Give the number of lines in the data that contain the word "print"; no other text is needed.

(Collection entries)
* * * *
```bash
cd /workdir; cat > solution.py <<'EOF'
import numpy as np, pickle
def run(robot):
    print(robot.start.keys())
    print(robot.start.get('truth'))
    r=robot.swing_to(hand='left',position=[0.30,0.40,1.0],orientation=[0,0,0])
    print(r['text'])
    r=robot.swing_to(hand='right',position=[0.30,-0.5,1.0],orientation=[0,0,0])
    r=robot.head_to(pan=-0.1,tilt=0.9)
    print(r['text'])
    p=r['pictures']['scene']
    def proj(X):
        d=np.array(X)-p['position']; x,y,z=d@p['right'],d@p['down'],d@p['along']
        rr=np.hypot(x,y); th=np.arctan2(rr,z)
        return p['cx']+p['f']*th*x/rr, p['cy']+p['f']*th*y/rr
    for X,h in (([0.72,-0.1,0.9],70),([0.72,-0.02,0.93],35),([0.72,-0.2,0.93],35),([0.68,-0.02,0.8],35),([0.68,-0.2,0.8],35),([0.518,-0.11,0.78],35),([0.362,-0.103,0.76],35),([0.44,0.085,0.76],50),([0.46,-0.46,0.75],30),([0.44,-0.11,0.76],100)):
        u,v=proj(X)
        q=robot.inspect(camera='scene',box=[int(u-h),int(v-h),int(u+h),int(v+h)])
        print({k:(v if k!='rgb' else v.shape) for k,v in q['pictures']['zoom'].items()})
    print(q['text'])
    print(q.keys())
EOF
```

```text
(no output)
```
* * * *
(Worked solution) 7